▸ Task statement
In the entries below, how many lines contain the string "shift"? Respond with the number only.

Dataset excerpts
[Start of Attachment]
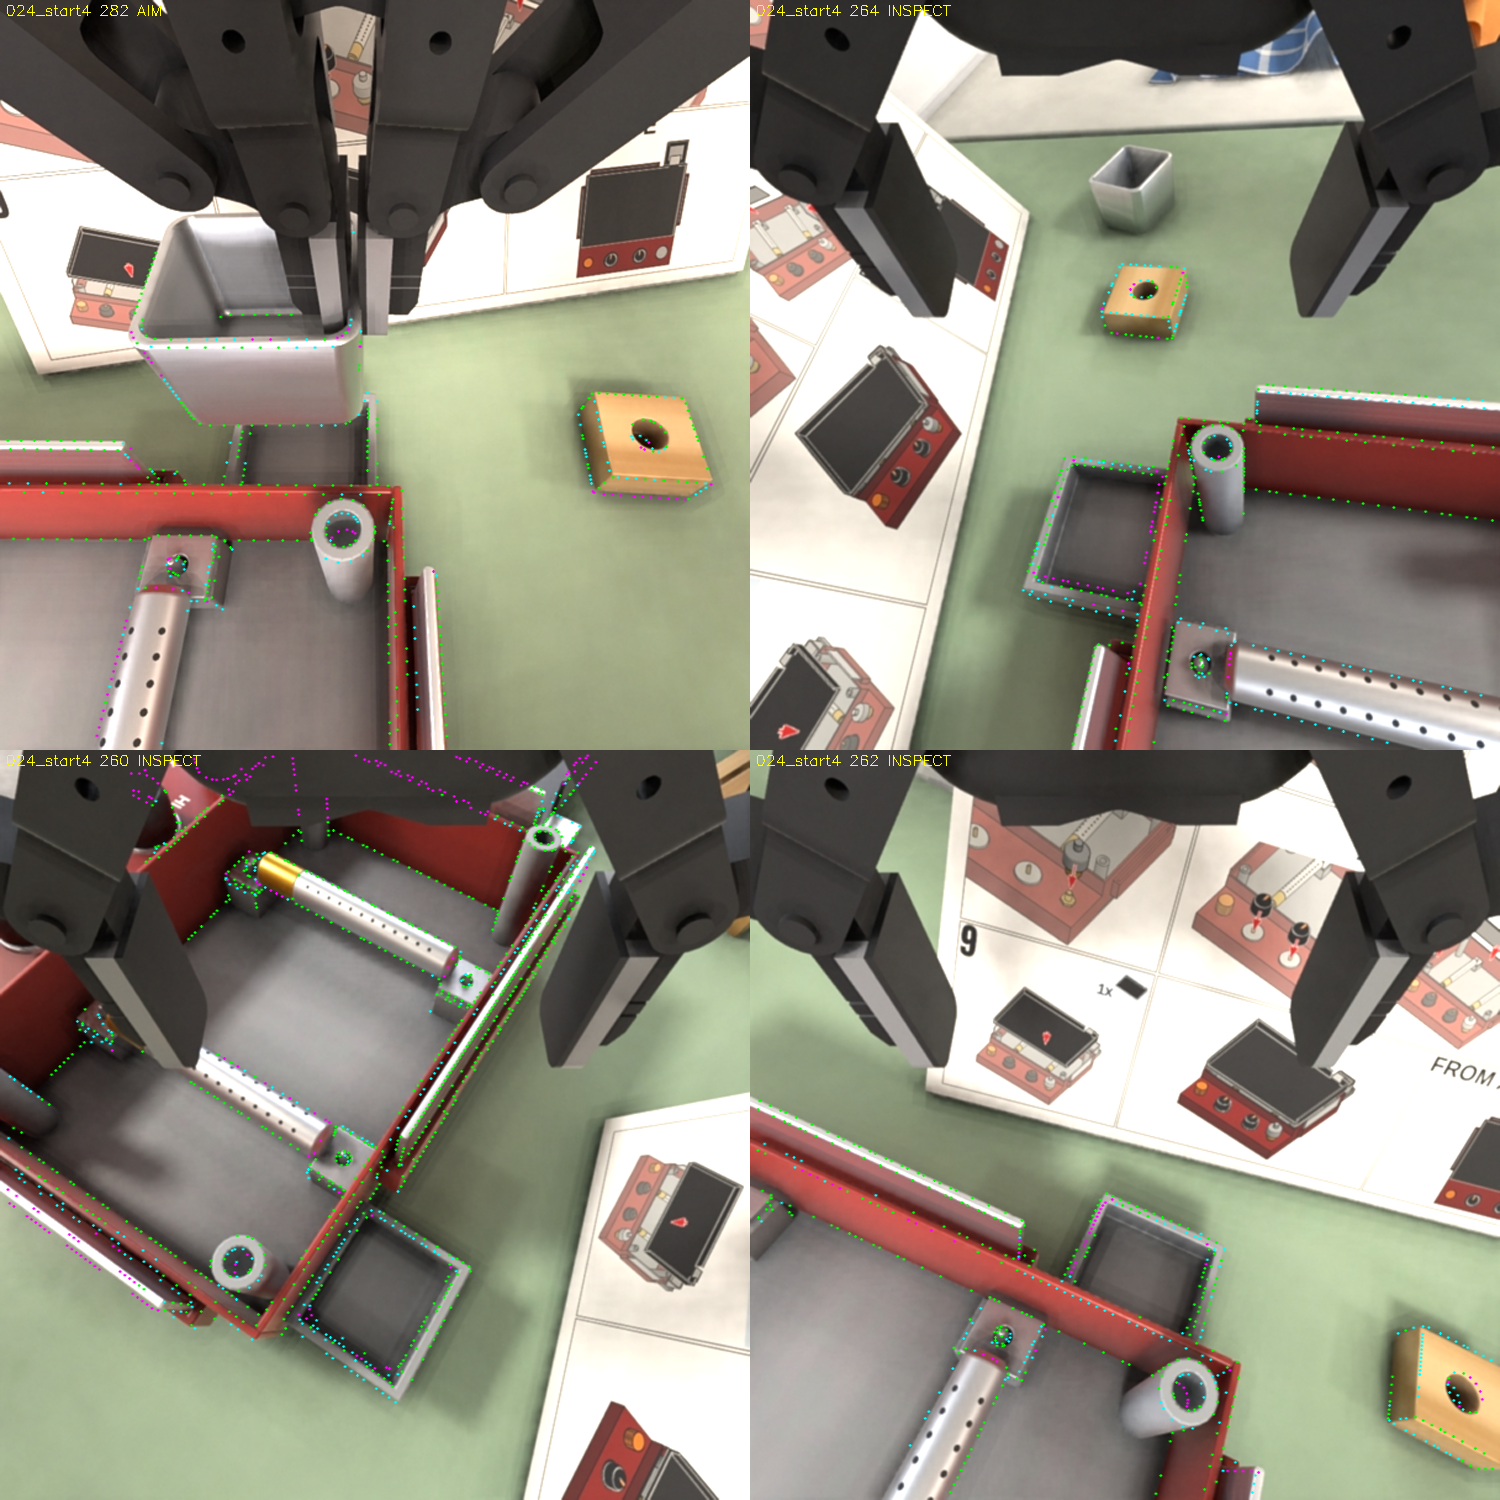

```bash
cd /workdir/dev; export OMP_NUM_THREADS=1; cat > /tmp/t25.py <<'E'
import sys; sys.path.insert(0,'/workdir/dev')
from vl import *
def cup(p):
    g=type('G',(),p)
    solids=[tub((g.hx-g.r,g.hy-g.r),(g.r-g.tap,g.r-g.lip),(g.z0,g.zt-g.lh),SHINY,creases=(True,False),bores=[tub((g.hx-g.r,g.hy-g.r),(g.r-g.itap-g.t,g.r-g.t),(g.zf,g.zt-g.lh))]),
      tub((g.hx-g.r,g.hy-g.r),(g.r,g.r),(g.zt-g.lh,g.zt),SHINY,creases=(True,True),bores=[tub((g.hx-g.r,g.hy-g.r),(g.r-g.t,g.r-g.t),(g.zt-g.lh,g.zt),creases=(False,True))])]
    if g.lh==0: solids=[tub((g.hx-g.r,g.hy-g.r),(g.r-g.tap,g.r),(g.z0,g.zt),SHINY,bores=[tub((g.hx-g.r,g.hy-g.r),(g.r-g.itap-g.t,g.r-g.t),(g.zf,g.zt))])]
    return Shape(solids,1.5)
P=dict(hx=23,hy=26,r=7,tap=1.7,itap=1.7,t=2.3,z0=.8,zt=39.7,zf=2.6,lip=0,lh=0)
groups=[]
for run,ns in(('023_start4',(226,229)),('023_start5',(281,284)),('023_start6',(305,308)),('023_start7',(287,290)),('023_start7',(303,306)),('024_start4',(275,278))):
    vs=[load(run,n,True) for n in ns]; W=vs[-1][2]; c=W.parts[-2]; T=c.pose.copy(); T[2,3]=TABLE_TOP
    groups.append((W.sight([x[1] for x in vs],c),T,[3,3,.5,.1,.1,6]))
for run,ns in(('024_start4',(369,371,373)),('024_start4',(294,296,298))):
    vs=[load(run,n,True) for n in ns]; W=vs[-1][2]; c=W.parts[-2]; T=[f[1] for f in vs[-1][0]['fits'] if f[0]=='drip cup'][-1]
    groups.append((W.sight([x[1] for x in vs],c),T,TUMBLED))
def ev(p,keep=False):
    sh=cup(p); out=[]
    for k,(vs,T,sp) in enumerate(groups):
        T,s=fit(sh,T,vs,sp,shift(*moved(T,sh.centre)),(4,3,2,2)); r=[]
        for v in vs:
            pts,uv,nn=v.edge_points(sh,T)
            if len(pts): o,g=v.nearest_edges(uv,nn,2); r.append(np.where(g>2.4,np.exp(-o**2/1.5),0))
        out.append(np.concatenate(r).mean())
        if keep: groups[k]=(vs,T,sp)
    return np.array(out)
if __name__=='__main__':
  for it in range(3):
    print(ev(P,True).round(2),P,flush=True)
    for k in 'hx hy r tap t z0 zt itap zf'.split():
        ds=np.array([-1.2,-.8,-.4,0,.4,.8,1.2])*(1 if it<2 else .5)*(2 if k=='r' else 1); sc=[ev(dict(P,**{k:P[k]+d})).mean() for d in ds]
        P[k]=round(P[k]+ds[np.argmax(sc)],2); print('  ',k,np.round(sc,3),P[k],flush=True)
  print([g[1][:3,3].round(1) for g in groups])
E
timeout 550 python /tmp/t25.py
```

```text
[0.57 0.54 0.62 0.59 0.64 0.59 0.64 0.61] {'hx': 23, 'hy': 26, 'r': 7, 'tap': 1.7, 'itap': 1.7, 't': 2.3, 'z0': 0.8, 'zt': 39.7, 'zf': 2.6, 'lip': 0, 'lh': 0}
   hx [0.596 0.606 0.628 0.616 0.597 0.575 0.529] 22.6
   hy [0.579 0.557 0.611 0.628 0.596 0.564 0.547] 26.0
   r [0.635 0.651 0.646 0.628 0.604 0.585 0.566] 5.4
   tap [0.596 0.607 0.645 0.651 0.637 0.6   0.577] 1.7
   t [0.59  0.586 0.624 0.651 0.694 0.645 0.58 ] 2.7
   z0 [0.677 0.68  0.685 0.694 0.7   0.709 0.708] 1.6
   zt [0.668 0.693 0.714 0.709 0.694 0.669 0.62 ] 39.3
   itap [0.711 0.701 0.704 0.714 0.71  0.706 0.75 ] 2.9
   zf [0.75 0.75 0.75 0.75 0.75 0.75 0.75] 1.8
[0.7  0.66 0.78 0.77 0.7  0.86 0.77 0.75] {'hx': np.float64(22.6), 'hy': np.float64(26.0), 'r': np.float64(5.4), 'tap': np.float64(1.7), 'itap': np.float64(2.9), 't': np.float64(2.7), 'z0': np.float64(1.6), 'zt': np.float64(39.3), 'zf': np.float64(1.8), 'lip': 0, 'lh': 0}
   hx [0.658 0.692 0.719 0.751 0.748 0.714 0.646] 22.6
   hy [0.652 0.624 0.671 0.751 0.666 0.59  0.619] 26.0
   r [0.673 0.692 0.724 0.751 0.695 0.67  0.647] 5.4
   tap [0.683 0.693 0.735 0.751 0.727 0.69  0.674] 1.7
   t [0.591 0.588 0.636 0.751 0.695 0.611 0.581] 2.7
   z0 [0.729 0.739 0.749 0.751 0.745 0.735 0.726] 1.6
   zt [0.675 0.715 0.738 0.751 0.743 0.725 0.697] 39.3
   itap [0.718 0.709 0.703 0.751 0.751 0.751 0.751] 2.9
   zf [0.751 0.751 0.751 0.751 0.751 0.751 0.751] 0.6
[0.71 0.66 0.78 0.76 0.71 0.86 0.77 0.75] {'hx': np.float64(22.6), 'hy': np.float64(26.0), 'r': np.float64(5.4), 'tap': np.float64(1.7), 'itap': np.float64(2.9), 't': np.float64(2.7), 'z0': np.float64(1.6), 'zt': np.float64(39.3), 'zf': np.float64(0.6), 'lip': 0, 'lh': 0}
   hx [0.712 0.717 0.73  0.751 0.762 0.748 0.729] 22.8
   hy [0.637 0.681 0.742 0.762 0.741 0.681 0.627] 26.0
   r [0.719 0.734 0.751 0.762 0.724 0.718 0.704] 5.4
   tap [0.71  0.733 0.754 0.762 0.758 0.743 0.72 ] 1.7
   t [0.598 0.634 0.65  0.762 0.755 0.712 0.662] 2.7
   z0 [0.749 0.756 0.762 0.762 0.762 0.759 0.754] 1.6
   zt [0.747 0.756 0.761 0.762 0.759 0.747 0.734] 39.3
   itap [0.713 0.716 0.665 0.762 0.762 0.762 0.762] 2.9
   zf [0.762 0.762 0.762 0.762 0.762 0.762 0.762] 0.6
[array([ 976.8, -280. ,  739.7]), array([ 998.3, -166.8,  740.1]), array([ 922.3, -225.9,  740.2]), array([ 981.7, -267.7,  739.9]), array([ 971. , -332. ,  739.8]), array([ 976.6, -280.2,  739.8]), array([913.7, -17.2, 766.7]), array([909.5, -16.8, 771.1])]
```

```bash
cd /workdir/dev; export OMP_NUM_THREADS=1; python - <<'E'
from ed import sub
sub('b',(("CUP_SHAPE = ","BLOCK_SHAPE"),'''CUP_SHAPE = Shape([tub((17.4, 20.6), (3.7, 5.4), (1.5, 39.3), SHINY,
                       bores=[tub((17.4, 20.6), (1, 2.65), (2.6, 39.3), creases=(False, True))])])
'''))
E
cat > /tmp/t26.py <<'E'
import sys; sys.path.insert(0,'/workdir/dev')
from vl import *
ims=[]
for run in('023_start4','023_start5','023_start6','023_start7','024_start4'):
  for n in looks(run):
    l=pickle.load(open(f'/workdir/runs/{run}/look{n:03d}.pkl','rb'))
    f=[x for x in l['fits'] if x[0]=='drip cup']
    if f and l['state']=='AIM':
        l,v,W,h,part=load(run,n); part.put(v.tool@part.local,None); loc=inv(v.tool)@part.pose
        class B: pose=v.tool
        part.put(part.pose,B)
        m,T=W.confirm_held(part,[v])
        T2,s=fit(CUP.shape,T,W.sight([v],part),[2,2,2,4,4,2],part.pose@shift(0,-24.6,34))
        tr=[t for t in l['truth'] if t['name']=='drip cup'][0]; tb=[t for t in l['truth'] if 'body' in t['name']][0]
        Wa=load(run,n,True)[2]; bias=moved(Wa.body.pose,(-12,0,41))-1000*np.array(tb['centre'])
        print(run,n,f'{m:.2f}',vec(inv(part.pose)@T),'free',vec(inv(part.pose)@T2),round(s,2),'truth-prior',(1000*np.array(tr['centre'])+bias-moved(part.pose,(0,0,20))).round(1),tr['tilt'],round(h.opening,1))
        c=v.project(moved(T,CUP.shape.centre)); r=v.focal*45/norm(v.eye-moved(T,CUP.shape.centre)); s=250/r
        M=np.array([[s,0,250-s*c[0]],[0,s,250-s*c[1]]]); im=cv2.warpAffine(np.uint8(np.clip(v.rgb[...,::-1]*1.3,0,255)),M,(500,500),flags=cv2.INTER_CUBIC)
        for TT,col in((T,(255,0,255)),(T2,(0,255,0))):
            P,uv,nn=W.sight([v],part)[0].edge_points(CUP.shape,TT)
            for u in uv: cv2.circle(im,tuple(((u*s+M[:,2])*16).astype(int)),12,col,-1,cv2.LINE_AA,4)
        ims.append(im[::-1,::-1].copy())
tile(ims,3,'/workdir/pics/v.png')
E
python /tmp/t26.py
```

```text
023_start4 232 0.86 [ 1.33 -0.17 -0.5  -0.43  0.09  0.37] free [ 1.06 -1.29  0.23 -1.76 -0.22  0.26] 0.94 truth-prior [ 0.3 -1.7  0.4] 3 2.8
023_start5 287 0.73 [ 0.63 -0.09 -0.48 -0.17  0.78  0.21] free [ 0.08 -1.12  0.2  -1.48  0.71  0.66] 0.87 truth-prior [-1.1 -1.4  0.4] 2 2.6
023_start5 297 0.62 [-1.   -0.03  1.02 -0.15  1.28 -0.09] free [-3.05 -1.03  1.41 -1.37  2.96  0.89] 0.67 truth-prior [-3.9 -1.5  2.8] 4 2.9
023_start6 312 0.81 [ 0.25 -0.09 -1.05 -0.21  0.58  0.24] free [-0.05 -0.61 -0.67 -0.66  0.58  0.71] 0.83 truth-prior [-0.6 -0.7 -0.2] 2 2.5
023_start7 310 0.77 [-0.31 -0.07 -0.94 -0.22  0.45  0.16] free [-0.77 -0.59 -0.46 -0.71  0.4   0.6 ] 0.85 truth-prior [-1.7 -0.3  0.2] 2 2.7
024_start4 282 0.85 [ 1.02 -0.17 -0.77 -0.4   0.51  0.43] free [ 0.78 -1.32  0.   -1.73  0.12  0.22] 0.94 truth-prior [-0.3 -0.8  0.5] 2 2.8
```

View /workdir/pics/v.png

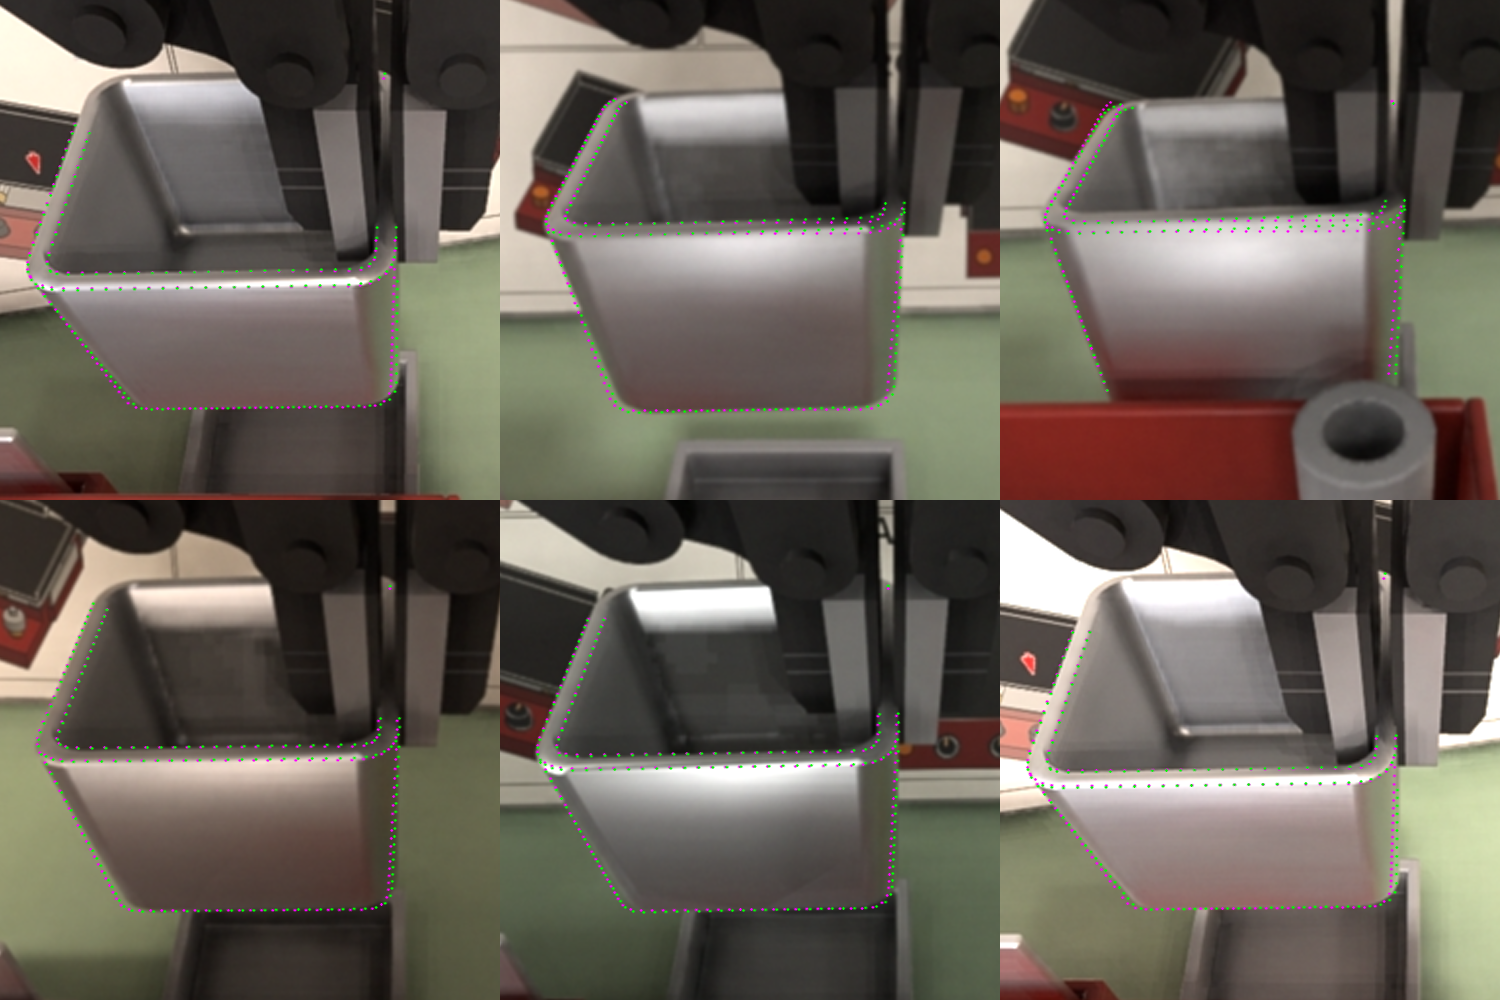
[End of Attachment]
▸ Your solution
2